Identification of candidate reference genes for quantitative RT-PCR in Miscanthus sinensis subjected to various abiotic stresses

Quantitative real-time PCR (qRT-PCR) has been widely used for studying gene expression at the transcript level. Its accuracy usually relies on the reference genes that are utilized for data normalization. Miscanthus sinensis, a perennial C4 grass with high biomass and strong resistance to adversities, is often utilized as a high value energy crop. However, no reliable reference genes have been investigated for normalizing gene expression for this species. In this study, 12 candidate reference genes were selected to identify their stability under five different abiotic stress treatments (drought, salt, cadmium, chromium and arsenic) by using geNorm, NormFinder, BestKeeper and RefFinder softwares. The results showed that 18S rRNA and Unigene33312 were the best reference genes under drought treatments.

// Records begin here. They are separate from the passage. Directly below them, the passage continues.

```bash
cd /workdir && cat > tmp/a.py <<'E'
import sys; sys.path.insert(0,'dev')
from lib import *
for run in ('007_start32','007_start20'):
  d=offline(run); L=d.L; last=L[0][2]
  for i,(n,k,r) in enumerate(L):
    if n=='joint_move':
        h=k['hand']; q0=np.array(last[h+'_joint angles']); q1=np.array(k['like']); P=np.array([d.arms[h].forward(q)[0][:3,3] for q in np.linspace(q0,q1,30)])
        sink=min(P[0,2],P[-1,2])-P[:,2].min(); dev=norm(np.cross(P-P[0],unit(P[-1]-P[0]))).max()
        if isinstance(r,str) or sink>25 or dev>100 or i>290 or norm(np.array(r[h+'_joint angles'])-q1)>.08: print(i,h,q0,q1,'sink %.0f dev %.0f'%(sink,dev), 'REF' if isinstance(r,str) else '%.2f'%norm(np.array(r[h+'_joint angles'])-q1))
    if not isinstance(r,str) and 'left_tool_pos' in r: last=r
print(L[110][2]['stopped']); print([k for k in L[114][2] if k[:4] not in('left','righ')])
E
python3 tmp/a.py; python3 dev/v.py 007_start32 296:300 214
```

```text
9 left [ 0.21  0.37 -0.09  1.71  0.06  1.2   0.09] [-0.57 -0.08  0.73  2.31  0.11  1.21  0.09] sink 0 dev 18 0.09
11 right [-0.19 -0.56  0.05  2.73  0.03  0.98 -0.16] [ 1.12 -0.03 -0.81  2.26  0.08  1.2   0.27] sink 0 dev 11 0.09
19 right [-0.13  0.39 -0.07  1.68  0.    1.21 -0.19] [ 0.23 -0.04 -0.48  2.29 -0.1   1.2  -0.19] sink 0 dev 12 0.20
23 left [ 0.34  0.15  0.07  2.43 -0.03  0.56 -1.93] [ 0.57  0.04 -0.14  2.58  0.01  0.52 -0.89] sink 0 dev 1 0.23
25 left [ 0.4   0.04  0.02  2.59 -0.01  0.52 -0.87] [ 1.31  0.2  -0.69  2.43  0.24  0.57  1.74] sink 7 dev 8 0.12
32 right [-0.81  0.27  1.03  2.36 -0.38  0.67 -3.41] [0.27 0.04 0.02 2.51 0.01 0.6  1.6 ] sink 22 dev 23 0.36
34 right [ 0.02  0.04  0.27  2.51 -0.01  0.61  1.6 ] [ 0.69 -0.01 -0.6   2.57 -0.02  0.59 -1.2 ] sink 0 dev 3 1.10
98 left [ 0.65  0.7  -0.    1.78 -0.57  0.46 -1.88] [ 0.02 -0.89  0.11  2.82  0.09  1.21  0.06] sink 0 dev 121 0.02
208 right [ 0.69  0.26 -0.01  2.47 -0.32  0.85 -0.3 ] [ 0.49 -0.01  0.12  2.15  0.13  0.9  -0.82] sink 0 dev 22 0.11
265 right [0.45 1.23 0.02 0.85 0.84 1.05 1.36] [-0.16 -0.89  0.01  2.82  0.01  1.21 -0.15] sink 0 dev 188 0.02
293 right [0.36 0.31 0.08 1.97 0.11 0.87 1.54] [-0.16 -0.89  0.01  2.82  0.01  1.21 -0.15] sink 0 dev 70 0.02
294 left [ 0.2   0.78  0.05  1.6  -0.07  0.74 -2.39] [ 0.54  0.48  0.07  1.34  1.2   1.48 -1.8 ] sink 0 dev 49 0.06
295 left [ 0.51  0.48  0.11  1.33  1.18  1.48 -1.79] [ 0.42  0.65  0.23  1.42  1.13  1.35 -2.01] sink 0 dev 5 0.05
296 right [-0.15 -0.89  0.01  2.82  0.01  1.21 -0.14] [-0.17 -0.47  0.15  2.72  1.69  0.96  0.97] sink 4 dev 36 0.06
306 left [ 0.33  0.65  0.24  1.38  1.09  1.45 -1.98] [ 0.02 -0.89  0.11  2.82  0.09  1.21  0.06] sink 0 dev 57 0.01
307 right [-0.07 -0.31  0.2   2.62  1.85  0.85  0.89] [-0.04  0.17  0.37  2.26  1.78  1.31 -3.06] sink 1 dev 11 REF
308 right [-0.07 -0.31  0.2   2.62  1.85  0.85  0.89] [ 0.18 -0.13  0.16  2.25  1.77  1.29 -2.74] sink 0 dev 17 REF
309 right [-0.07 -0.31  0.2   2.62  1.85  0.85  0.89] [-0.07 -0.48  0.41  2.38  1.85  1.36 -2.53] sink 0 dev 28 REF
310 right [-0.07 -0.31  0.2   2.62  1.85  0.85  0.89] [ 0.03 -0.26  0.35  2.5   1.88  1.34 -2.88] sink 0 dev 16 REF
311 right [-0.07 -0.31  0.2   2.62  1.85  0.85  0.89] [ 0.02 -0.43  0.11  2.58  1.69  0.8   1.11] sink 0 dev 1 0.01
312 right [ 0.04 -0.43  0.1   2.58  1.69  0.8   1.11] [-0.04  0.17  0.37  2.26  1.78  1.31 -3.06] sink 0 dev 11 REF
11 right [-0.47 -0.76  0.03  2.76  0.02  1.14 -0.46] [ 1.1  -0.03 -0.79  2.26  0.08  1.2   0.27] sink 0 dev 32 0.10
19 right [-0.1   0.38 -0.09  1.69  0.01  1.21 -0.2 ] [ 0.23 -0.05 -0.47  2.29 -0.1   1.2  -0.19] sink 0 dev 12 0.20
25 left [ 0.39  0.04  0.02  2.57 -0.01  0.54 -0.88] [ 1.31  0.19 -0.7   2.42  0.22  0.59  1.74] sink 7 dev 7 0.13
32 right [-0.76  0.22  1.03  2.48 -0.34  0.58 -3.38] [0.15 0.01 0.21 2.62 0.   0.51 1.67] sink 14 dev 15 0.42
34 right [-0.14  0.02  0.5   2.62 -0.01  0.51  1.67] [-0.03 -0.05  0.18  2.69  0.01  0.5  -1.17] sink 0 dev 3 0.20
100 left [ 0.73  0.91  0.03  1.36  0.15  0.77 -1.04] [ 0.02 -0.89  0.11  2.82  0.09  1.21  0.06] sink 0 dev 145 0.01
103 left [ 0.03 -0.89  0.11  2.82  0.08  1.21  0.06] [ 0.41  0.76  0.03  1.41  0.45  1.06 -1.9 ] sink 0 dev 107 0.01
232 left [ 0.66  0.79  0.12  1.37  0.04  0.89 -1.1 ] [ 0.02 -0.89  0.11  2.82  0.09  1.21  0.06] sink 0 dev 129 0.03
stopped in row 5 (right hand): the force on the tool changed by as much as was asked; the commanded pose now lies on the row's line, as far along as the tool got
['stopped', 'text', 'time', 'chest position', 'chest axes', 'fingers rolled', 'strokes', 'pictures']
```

Unigene33312 and Unigene33024 were found to be the most stably expressed genes under salt stress and Cd stress. Moreover, Unigene33024 and PP2A were the most suitable reference genes under Cr stress and Unigene33024 and Sb09g019750 were deemed more suitable reference genes under As stress. In total, considering all the samples, Unigene33024 and PP2A were the most stable genes while ACTIN and Unigene26576 were the least stable reference genes for internal control. The expression patterns of two target genes (Cu/Zn SOD and CAT) were used to further verify those selected reference genes under different conditions. The results showed that the most and the least stable reference genes had clearly different expression patterns. This work comprehensively estimated the stability of reference genes in M. sinensis which may give insight to the reference genes selection in other tissues as well as other related varieties. These suggested reference genes would assist in further putative gene expression validation in M. sinensis.